Odzierana z egoizmu i pychy. Ze swych przyzwyczajeń, pragnień, planów, ze względu ludzkiego. Ból ogromny... 

Od długiego czasu wewnętrznie jest ciężko... Niebawem minie 15 lat codziennej Eucharystii... Często na Adoracji brak mi słów przed Jezusem.
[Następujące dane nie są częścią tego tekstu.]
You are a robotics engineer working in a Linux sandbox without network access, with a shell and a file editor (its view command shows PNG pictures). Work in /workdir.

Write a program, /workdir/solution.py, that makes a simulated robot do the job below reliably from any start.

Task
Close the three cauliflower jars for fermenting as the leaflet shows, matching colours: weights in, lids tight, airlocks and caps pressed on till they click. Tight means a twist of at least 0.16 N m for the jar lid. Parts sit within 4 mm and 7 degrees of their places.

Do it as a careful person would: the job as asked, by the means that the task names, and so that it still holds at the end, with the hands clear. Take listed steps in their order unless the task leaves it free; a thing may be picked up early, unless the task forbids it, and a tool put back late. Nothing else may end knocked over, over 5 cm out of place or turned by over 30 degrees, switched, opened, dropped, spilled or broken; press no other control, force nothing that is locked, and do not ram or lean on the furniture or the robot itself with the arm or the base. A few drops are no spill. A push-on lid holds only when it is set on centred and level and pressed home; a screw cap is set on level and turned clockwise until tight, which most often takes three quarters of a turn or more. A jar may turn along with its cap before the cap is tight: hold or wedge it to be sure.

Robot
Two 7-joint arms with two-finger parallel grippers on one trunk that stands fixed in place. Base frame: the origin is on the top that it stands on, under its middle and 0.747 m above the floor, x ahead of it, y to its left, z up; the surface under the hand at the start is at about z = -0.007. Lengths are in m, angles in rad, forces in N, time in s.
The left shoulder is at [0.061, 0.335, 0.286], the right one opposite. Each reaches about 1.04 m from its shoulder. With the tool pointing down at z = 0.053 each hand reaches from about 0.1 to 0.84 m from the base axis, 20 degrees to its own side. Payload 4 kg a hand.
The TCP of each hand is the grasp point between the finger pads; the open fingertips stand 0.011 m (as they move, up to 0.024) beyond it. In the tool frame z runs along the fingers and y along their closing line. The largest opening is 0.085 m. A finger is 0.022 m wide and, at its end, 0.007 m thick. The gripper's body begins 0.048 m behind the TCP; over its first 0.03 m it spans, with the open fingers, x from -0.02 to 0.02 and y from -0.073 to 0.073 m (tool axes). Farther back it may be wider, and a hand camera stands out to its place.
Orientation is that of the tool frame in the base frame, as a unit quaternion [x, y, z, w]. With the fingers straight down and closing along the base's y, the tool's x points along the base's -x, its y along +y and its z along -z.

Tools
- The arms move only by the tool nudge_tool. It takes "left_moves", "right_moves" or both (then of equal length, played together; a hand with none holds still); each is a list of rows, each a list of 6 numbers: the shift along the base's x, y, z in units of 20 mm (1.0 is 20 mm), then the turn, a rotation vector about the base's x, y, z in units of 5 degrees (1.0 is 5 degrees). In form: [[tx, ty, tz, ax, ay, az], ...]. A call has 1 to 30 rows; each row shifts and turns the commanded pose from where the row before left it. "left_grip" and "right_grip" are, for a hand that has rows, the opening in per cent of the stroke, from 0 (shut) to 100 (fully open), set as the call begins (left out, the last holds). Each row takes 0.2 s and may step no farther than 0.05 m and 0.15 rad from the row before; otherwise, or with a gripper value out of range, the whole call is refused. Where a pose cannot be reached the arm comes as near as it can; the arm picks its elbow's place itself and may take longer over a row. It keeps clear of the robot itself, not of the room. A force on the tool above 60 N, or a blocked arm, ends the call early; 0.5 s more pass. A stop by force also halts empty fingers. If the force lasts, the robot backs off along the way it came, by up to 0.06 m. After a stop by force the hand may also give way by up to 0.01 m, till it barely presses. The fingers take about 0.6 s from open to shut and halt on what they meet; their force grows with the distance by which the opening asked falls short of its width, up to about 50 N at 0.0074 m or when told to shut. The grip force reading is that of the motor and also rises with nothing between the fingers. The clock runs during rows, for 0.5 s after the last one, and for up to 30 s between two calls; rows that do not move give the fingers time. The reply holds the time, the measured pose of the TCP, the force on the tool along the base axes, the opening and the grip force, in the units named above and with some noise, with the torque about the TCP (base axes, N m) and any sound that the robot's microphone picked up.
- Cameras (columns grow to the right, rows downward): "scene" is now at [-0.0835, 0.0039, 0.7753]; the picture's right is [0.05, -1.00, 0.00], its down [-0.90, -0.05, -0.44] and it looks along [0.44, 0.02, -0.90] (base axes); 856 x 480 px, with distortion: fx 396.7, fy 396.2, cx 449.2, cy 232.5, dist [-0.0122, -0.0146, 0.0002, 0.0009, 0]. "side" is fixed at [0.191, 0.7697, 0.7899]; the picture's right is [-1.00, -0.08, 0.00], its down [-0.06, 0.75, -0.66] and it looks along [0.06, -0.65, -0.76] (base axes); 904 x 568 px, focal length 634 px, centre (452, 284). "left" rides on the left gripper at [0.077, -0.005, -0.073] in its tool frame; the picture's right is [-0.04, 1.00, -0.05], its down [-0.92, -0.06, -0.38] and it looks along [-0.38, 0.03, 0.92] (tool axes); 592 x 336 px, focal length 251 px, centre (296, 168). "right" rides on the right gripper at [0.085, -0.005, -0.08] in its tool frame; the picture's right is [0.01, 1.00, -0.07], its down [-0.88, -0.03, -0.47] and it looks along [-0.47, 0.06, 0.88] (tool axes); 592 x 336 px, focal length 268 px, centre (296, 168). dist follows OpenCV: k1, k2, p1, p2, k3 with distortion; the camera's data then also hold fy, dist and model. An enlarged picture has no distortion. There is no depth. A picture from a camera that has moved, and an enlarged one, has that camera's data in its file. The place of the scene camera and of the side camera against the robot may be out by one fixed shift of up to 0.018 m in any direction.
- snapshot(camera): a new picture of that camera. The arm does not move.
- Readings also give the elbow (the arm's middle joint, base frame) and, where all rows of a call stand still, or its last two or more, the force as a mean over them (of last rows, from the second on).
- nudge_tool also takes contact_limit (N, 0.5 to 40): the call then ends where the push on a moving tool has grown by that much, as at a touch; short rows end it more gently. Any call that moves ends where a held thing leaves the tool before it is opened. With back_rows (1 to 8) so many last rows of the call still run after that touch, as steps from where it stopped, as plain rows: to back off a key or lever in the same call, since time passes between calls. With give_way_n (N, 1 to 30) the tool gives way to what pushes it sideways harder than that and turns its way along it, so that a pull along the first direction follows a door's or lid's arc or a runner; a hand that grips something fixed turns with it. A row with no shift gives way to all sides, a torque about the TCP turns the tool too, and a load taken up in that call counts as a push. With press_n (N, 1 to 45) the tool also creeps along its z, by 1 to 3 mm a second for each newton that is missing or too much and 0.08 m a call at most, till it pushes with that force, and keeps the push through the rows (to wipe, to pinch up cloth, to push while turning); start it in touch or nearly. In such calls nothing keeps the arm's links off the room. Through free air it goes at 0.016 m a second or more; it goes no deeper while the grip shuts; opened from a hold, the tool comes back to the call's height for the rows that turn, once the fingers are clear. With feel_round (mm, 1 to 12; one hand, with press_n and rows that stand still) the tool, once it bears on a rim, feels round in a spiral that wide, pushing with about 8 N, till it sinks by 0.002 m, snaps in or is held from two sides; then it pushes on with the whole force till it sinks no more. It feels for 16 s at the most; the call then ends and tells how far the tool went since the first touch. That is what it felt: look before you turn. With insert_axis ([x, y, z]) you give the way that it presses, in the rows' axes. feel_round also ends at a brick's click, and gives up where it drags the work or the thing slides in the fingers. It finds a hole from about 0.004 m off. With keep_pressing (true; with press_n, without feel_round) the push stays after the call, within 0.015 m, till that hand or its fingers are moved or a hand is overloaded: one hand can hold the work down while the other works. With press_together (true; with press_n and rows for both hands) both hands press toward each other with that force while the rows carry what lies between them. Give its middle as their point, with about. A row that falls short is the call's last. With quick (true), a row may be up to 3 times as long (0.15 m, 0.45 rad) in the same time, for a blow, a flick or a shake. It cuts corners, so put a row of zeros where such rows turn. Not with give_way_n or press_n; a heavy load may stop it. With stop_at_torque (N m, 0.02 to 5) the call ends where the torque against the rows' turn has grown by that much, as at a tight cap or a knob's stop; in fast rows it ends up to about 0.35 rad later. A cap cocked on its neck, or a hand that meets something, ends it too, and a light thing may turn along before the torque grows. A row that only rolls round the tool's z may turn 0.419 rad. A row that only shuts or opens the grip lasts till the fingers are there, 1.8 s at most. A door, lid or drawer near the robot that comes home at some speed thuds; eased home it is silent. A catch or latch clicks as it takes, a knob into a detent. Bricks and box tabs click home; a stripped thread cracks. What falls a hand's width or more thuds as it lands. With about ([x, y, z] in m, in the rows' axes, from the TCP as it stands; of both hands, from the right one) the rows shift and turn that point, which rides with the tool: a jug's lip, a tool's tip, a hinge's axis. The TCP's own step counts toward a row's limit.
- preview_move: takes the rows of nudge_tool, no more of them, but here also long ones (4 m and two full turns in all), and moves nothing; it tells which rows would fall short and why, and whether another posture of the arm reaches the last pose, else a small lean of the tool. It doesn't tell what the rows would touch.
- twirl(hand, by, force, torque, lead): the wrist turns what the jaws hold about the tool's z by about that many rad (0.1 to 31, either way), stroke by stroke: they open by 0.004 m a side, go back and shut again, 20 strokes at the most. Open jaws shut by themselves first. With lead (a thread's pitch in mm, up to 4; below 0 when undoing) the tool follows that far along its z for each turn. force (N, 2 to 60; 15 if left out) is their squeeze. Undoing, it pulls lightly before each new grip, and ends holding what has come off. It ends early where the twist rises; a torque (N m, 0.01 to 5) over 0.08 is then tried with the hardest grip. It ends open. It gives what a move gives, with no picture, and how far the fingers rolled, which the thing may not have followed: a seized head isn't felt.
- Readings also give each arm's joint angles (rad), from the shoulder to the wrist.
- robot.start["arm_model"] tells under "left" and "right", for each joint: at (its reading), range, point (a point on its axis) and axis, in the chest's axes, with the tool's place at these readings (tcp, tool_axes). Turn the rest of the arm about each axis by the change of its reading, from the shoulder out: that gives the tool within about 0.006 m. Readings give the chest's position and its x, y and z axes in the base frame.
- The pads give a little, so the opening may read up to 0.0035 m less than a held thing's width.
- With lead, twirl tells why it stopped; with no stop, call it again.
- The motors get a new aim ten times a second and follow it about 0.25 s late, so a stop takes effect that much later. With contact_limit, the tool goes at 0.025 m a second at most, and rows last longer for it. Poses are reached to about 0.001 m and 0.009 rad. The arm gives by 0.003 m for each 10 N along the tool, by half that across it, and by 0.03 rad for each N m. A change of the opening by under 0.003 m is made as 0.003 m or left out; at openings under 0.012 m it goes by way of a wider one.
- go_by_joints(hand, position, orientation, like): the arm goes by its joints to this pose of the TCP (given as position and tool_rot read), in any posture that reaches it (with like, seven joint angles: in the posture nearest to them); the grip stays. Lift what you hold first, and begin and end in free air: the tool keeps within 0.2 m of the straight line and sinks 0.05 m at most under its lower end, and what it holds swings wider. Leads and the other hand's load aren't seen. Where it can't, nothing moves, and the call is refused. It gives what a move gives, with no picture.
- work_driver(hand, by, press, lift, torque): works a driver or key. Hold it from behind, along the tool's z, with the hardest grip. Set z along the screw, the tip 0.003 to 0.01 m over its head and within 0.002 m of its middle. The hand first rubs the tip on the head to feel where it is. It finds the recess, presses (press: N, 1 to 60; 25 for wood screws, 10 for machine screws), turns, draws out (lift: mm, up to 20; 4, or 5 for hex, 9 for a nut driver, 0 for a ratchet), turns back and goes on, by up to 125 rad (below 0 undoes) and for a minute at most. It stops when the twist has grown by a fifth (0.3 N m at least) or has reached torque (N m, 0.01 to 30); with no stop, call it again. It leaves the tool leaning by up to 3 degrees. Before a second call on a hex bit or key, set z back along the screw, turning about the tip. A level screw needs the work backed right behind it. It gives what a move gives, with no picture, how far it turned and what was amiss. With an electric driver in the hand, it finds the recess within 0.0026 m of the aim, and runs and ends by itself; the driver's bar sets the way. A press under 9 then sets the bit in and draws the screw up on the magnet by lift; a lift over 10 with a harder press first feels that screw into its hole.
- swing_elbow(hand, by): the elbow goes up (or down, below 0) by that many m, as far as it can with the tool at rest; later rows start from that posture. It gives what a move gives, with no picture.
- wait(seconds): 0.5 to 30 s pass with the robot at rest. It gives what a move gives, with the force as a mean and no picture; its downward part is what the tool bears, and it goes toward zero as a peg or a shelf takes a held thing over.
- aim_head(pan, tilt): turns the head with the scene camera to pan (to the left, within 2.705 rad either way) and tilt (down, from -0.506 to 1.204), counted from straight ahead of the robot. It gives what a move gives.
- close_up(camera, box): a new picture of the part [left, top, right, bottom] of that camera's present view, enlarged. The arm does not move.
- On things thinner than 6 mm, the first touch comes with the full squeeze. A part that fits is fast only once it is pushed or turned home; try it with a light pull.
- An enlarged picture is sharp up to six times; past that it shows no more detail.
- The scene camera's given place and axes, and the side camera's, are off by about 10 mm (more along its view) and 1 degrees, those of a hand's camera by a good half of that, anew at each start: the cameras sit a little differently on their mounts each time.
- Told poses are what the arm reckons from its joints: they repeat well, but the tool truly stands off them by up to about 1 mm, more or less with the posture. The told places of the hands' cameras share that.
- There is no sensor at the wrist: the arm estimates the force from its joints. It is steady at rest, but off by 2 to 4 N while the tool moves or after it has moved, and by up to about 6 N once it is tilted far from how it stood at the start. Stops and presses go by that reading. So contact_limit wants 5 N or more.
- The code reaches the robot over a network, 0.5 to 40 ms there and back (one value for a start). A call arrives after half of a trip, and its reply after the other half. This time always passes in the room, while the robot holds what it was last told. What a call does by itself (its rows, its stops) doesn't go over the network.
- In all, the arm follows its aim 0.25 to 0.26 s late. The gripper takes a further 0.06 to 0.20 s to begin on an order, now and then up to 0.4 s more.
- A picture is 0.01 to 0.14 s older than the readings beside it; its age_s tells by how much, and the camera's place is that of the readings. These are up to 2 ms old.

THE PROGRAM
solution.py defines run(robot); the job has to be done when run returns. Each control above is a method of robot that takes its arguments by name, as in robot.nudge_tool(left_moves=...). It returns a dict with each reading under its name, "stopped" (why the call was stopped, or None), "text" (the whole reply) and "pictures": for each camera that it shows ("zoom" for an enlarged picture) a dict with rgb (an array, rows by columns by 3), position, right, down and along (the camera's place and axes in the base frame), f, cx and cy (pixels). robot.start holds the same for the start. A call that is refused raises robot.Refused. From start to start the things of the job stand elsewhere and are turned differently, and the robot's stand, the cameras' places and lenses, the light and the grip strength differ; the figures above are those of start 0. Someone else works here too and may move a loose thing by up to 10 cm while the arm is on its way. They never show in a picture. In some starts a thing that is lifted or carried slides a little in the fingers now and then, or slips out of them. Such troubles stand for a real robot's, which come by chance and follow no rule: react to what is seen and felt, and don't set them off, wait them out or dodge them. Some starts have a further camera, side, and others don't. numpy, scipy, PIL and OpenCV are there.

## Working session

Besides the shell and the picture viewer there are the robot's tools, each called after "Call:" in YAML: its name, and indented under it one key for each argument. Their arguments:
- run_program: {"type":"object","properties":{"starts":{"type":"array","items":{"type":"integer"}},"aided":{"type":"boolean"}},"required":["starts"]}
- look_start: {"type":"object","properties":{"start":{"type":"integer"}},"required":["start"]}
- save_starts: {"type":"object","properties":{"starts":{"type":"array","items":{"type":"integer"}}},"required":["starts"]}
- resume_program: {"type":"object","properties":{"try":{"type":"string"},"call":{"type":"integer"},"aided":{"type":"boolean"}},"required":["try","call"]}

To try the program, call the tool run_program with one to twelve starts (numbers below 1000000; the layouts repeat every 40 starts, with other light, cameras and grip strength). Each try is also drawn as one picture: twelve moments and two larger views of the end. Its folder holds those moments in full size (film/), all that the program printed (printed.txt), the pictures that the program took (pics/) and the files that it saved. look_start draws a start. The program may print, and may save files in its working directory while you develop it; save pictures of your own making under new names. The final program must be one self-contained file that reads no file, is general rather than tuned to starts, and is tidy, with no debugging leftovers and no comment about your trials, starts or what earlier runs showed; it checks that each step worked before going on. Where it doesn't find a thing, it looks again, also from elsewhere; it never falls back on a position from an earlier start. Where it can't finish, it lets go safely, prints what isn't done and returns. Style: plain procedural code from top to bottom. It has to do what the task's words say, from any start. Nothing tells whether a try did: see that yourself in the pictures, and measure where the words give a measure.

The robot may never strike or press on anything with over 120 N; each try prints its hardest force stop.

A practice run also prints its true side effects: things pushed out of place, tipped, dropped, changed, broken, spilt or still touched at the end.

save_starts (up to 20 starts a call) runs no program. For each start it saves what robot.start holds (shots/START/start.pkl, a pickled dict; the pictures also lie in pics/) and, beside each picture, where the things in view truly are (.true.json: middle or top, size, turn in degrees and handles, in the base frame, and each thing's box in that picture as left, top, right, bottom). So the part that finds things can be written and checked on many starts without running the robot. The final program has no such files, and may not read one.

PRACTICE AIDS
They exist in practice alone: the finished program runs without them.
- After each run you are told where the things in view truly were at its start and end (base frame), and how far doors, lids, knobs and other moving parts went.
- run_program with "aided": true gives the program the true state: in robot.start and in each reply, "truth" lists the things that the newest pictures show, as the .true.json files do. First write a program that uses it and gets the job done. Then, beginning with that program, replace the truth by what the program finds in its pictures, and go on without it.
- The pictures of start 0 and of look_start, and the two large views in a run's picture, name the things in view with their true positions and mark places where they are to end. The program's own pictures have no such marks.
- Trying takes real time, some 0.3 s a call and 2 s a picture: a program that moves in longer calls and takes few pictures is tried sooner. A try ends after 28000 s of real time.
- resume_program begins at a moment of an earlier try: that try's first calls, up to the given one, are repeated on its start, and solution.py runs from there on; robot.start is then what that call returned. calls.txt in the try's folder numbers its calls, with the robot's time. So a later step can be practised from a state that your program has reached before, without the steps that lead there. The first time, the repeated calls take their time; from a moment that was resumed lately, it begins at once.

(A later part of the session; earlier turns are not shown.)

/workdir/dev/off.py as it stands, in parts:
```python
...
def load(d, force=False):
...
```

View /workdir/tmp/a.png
Kiedyś dużo mówiłam, teraz po prostu patrzę. Czasem ta cisza jest wspaniała, jestem sercem przy Sercu, patrzę i płonę ogromną miłością.... Czasem jest ogromna tęsknota, ogromny ból, bo tak bardzo czuję się od Niego daleko, a chciałabym być już z Jezusem... ogromny ból, bo moja słabość mnie przytłacza, bo mam świadomość jak mój grzech rani Go bardzo mocno... Czasem jest to po prostu patrzenie, takie tracenie czasu dla Niego i z Nim... Nic się nie dzieje... A czasem przynoszę to, co tak bardzo trudne, bolesne... czasem płyną łzy... Czasem jest radość z bycia blisko, poczucie ogromnej miłości, bliskości, opieki... Czasem jest walka o wiarę w Jego miłość, prowadzenie, troskę... Walka o zawierzenie, o ufność... Walka, by uwierzyć Słowu... 

Modlitwa?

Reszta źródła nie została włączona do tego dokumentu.